The role of quantum mechanical coherences or coherent superposition states in excited state processes has received considerable attention in the last two decades owing much to advances in ultrafast laser spectroscopy. The existence of coherence effects shows promise for enhancing the efficiency and robustness of functionally relevant processes, even when confronted with strong energy disorder and environmental fluctuations. Therefore, an in-depth understanding of coherence propels us to push the frontier to the grand challenge of using optical control of coherence to improve functions or create new ones in molecular and material systems. In this frontier, the role of electronic and vibrational interplay, or more specifically the role of vibrations in directing electronic dynamics, has emerged as the leading principle, where two energetically disparate quantum degrees of freedom work in-sync to dictate the trajectory of an excited state reaction. Moreover, with the vibrational degree being directly related to the structural composition of molecular or material systems, new molecular designs could be inspired by tailoring certain structural elements.

In this talk, I envision acquainting the quantum world of molecules to physicists.
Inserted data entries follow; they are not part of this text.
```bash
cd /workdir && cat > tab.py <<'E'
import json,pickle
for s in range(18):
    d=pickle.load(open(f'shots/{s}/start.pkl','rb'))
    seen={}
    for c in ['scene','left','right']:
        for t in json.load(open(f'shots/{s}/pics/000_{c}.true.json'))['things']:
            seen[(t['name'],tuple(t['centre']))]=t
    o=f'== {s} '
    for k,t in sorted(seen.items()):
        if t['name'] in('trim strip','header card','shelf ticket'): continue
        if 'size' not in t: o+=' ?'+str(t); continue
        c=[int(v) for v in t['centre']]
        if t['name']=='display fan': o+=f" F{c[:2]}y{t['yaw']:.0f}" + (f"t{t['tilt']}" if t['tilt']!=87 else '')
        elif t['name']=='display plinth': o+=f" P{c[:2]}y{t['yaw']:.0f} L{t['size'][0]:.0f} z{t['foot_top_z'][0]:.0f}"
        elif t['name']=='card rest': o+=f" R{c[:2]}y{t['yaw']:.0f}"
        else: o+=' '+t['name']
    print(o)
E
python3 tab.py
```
I will summarize essential aspects concerning the interplay of electronic and vibrational dynamics afforded from state-of-the-art ultrafast laser spectroscopy in three exemplary processes: photo-induced electron transfer, singlet-triplet intersystem crossing, and intramolecular vibrational energy-driven energy flow in molecular systems. More precisely, I will showcase crucial experimental signatures that offer deeper insights into the complex electronic-vibrational trajectories encompassing excited states. I will discuss rapid decoherence—loss of phase and amplitude correlations—of vibrational coherences along promoter vibrations in comparison to spectator coherences in a near-ballistic (~30-femtosecond time constant) electron transfer reaction in the Marcus-inverted region and during a sub-picosecond intersystem crossing dynamics in a series of binuclear platinum complexes. The rapid decoherence depicts the vibration-driven reactive pathways from Franck-Condon state to the curve crossing region. I will also discuss the generation of new vibrational coherences induced by impulsive reaction dynamics—not by the laser pulse—in these systems which informs on specific energy dissipation pathways and thereby on the progression of the reaction trajectory in the vicinity of the curve crossing on the product side. While the decoherence or impulsive generation of vibrational wavepackets has emerged as a prominent indicator of the interplay of electronic dynamics and vibrations, the other property of vibrational coherences, amplitude, also relays how energy can flow from one vibration to another vibration in the electronic excited state. 

From these studies, we learn that superposition states along vibrations that are part of the complex reactive trajectories are extremely sensitive to electronic dynamics. Thus, vibrational superposition states act as quantum mechanical windows for visualizing the interplay of electronic and vibrational dynamics. This frontier could change the outlook on how vibrations might soon become a control element in the hands of a chemist, influencing the outcome of a reaction.